Holy See takes dim view of countries that only have an ambassador to the Italian state
RATIONALISING Ireland’s diplomatic service in Rome could save the taxpayer €2.4 million.
That sum would be saved if Ireland moved its embassy to the Italian state to the site of its embassy to the Holy See, and in turn moved its Holy See ambassador to a base in an existing embassy in a neighbouring country.
Taoiseach Enda Kenny indicated this week in the wake of the Cloyne report that the Government might close the Irish Embassy to the Holy See.
First-time Irish visitors to Rome, on discovering that the Irish state runs two diplomatic missions in the Eternal City, often express surprise.
However, the point about the dual missions in Rome (and many other countries have two embassies here) is that they owe their existence to the Holy See’s desire to separate itself from the Italian state. It is the Holy See which refuses to accept an ambassador who is working out of the same building as the ambassador to Italy.
To some extent, the question goes back to the first World War, when there was only one national embassy in Rome. When both Austria and Germany, then at war with Italy, withdrew their diplomatic representation, the Holy See found itself without German or Austrian interlocutors.
In its finely tuned Jesuitical thinking, the Holy See objected to ambassadors being withdrawn because, while Italy was at war with Austria and Germany, the Holy See certainly was not.
The question is a delicate one given that the Holy See mounts a zealous guard on the independence of its 100-acre, landlocked sovereign city-state enclave in the heart of the Eternal City. Put simply, if you want to show some proper respect and courtesy to the Holy See, then you had better open up an embassy to the Holy See.
Countries which opt not to have a separate Vatican embassy usually end up “tagging on” Holy See responsibilities to their ambassador in a neighbouring country such as France, Malta or Switzerland.
The Holy See takes a dim view of this and the ambassador in question is very much a second-class citizen on the Vatican diplomatic circuit. All of this was something the post-war Irish ambassador to the Holy See, Joseph Walshe, understood all too clearly.

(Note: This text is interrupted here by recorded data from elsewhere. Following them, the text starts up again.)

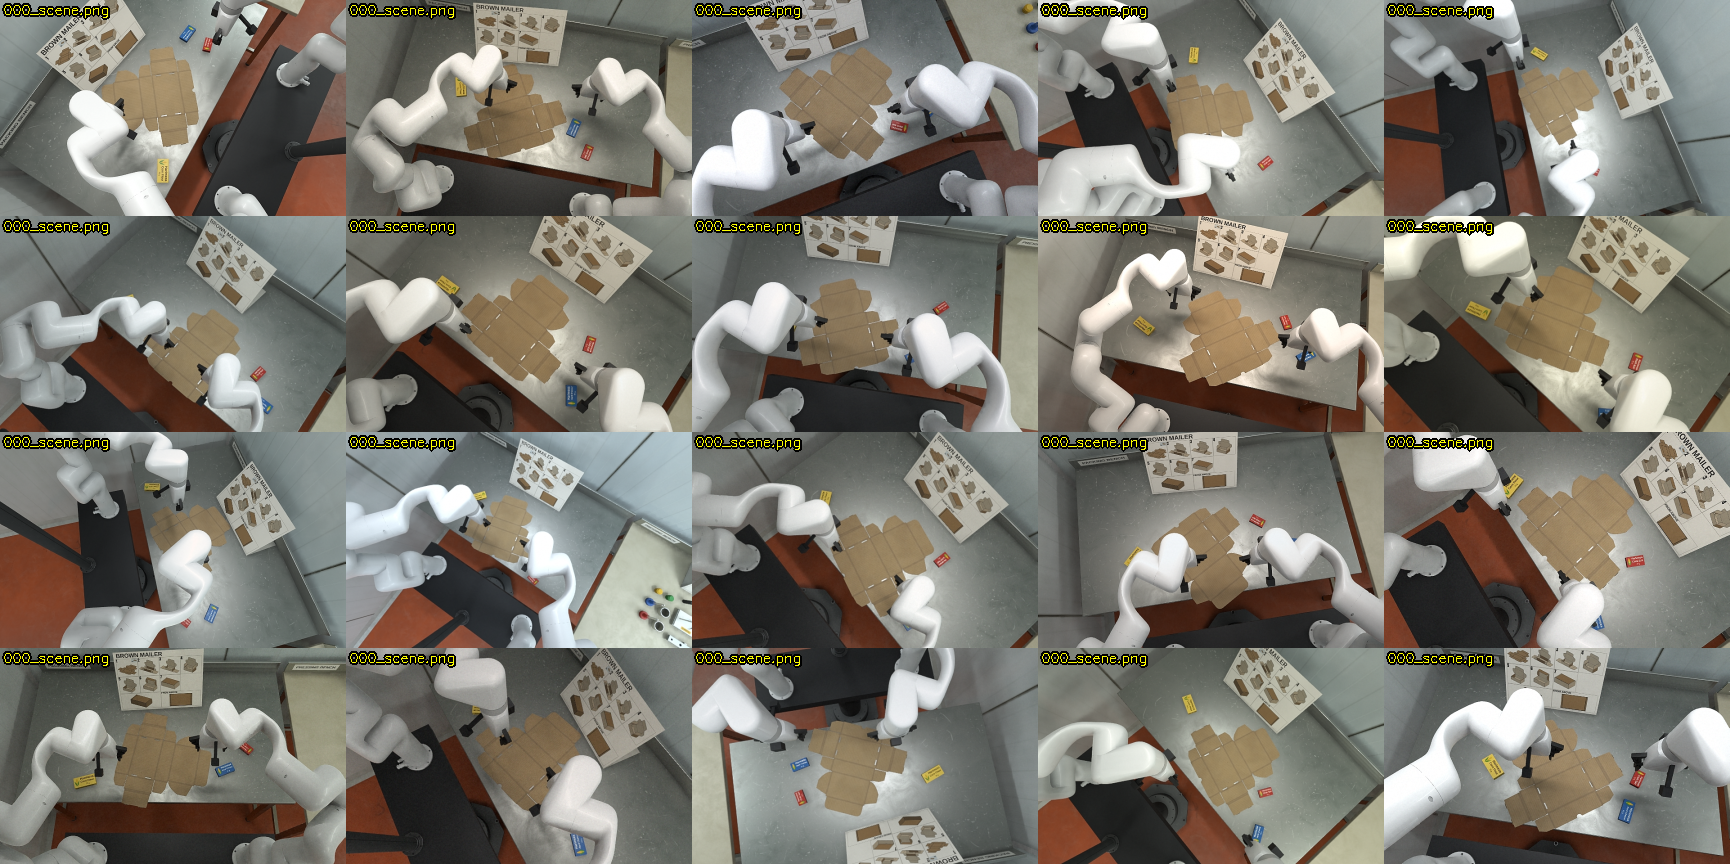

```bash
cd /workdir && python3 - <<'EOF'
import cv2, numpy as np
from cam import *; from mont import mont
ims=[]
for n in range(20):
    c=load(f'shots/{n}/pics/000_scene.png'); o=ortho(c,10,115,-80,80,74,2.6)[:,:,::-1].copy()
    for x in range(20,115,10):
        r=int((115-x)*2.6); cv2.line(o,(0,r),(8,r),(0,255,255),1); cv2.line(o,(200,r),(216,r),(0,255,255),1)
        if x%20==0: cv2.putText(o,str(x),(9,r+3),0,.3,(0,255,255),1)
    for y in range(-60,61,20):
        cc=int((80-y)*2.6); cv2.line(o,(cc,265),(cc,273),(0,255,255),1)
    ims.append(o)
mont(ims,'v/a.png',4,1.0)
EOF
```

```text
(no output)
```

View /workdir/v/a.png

He inherited an embassy close to the central railway station where lorries, trams and trolley buses trundled by on a 24-hour basis. Frustrated with this accommodation, Walshe in 1946 reported to Dublin that Ireland really should upgrade its quarters, quoting the opinion of the US special representative, Myron Taylor, who said: “Ireland has a very special position in the Catholic world and in Rome and should have an embassy worthy of Ireland.”
Given the green light to find such a site, Walshe came up with the goods in the shape of the splendid 17th-century Villa Spada on the Gianicolo hill overlooking Rome.
This is and was a magnificent building which has written some intriguing chapters in Italian history, given that Garibaldi had used it briefly as his HQ in 1849 while in more recent years it was home to the Agnelli (Fiat) family during the second World War.
Bought for $150,000 in December 1946, the Villa Spada is now worth many millions. The villa functions not just as the residence of the Irish ambassador to the Holy See (that position is currently vacant given the recent retirement of Noel Fahey) but also houses the mission’s offices.
If it was decided to reduce the Irish missions in Rome to just one house, then logic would suggest that the embassy to the Italian state move into the Villa Spada since it currently rents its Rome embassy.
In answer to a parliamentary question in November 2009, then minister for foreign affairs Micheál Martin said in 2008 the two embassies cost €2.4 million (Italian state) and €900,000 (Holy See). So clearly, more is to be gained from relocating the embassy to the Italian state.
This saving, however, would come at a price. Not only would it strain relations with the Holy See, but Ireland would be cutting itself off from one of the world’s best “listening posts”, given that the Vatican has an unparalleled worldwide network of contacts, intelligence and information.